Quand on replante, quand on déploie une stratégie forestière pour remettre à certains endroits une forêt viable, durable, qu'on va pouvoir d'ailleurs exploiter, et sur laquelle on va développer une activité économique, on stabilise les sols, on évite les glissements de terrain, on prévient les conséquences d'événements de toute façon qui vont continuer à arriver. Quand on fait de la rénovation thermique des bâtiments, on réduit nos émissions, mais on permet aussi à ces bâtiments, à ces écoles, à ces hôpitaux, eh bien, de mieux résister aux chocs thermiques qu'il y a dehors. C'est tout ça, la stratégie. -M.

Chantrait : Une toute dernière question qui n'a pas de rapport avec les inondations, mais qui intéresse des millions de Français. Record de cas Covid ce soir. La situation sanitaire s'aggrave dans notre pays.

De nouvelles restrictions sont-elles à attendre ? Dans 10 jours, ce sont les vacances de la Toussaint. Est-ce que vous conseillerez aux Français de limiter leurs déplacements, de ne pas partir en vacances ? -E.

Macron : Alors, j'ai tenu ce matin un Conseil de défense sur ce sujet pour aller dans le détail très précis. Les annonces seront faites demain par le ministre des Solidarités et de la Santé. Vous avez raison de dire que l'épidémie continue de monter.

Il y a des légers mieux dans des territoires où on a réussi par notre stratégie collective, parce que c'est là aussi toute la nation, à commencer à freiner les choses. Mais le virus circule plus vite depuis plusieurs semaines. J.

Wittenberg : Et donc de nouvelles restrictions ? -E. Macron : Et donc il y aura bien sûr dans notre stratégie, dans les endroits où ça circule trop vite, et en particulier où ça circule beaucoup chez les personnes âgées, qui sont les plus vulnérables et où on voit de plus en plus de lits occupés aux urgences.

Eh bien, on doit aller vers plus de restrictions comme celles qu'on a pu connaître, par exemple, dans les Bouches-du-Rhône, ou dans Paris et la petite couronne. -Des limitations de déplacement ? -Il y aura cela.

Après, la stratégie qu'on a retenue n'est pas celle-ci, elle est aussi de responsabiliser nos concitoyens. Nous ne sommes pas, et pour plusieurs mois, nous ne serons pas dans un temps normal. Et donc il faut continuer de strictement appliquer les règles, d'être collectivement responsables les uns les autres.

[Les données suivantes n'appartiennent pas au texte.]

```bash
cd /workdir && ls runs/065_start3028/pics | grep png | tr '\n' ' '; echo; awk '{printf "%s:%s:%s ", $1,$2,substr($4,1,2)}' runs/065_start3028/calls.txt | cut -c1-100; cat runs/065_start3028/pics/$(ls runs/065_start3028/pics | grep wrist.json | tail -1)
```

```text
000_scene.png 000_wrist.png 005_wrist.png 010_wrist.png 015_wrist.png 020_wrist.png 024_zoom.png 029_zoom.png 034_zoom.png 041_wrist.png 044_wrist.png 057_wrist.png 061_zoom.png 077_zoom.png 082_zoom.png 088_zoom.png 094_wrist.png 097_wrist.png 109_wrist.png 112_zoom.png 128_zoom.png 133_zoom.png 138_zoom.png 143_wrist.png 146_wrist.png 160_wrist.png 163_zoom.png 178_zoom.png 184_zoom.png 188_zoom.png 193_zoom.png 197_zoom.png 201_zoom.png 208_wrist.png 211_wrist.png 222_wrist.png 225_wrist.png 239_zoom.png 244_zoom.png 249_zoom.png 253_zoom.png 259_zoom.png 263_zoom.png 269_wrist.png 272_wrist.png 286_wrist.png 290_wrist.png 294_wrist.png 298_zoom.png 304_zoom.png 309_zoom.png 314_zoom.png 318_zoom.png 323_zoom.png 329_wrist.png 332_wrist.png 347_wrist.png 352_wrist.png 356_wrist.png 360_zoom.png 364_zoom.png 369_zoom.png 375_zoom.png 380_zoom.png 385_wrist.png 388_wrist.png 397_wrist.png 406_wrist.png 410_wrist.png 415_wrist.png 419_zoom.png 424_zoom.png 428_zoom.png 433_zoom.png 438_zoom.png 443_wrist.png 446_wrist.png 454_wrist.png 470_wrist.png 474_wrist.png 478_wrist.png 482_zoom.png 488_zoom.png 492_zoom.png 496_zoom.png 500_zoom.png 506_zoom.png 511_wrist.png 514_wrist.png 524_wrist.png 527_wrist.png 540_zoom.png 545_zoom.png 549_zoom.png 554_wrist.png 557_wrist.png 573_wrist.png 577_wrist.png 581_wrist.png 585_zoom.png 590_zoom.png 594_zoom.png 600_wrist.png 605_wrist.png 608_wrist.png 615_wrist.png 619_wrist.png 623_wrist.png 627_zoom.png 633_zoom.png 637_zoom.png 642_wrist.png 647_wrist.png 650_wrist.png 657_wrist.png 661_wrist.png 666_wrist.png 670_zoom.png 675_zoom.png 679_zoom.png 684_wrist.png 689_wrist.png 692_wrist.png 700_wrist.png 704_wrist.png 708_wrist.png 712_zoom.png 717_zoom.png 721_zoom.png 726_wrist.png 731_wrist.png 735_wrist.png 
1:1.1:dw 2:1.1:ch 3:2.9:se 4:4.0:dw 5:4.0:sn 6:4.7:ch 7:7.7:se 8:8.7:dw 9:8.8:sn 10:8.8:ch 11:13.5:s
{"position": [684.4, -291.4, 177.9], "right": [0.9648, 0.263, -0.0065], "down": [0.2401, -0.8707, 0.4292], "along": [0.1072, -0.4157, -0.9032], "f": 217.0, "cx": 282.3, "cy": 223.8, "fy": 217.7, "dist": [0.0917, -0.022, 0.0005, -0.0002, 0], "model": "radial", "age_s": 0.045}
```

En somme, de prendre soin de nous collectivement, de prendre soin des plus fragiles, nos aînés, les vulnérables, de prendre soin aussi de nos soignants. Et quand on a des restrictions un peu plus fortes, c'est pour aider nos soignants qui sont sous une très forte pression et qui ont de plus en plus de lits occupés à cause du Covid. Voilà.

J. Wittenberg : Merci pour cet entretien, M. le président. -E.

Macron : Merci à vous. Et permettez-moi à travers vous vraiment de dire à la fois l'émotion et la fierté ressentie en croisant tout au long de l'après-midi nos concitoyens. Il y a eu un héroïsme du quotidien chez nos concitoyens, nos pompiers, nos gendarmes, nos services, qui était remarquable.

Leur dire aussi la solidarité de toute la nation. -M. Chantrait : Merci à vous.

J. Wittenberg : Merci, M. le président.